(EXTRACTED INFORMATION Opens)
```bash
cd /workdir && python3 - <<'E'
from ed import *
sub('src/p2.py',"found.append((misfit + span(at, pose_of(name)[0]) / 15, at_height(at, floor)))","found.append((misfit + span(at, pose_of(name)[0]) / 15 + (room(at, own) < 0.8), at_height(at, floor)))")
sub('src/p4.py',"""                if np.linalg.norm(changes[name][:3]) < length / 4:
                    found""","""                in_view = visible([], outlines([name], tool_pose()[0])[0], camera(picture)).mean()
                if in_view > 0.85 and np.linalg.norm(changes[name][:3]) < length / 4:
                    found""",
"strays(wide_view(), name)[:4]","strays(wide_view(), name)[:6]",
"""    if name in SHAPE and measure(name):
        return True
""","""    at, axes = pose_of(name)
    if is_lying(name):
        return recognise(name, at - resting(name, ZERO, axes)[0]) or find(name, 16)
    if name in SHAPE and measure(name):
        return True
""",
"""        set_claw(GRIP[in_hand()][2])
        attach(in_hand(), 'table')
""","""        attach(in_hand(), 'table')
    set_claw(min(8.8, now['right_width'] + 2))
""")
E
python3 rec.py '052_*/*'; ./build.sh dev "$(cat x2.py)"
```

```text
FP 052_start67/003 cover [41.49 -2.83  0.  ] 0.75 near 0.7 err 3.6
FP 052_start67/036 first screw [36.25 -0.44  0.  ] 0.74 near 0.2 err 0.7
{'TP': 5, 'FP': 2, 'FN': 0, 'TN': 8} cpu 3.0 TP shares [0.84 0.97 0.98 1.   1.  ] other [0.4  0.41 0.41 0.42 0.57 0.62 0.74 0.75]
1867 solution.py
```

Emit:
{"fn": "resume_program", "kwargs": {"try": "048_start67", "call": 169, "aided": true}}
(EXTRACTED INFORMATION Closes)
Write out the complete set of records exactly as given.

```bash
cd /workdir && python3 - <<'E'
from ed import *
sub('src/p2.py',"found.append((misfit + span(at, pose_of(name)[0]) / 15, at_height(at, floor)))","found.append((misfit + span(at, pose_of(name)[0]) / 15 + (room(at, own) < 0.8), at_height(at, floor)))")
sub('src/p4.py',"""                if np.linalg.norm(changes[name][:3]) < length / 4:
                    found""","""                in_view = visible([], outlines([name], tool_pose()[0])[0], camera(picture)).mean()
                if in_view > 0.85 and np.linalg.norm(changes[name][:3]) < length / 4:
                    found""",
"strays(wide_view(), name)[:4]","strays(wide_view(), name)[:6]",
"""    if name in SHAPE and measure(name):
        return True
""","""    at, axes = pose_of(name)
    if is_lying(name):
        return recognise(name, at - resting(name, ZERO, axes)[0]) or find(name, 16)
    if name in SHAPE and measure(name):
        return True
""",
"""        set_claw(GRIP[in_hand()][2])
        attach(in_hand(), 'table')
""","""        attach(in_hand(), 'table')
    set_claw(min(8.8, now['right_width'] + 2))
""")
E
python3 rec.py '052_*/*'; ./build.sh dev "$(cat x2.py)"
```

```text
FP 052_start67/003 cover [41.49 -2.83  0.  ] 0.75 near 0.7 err 3.6
FP 052_start67/036 first screw [36.25 -0.44  0.  ] 0.74 near 0.2 err 0.7
{'TP': 5, 'FP': 2, 'FN': 0, 'TN': 8} cpu 3.0 TP shares [0.84 0.97 0.98 1.   1.  ] other [0.4  0.41 0.41 0.42 0.57 0.62 0.74 0.75]
1867 solution.py
```

Emit:
{"fn": "resume_program", "kwargs": {"try": "048_start67", "call": 169, "aided": true}}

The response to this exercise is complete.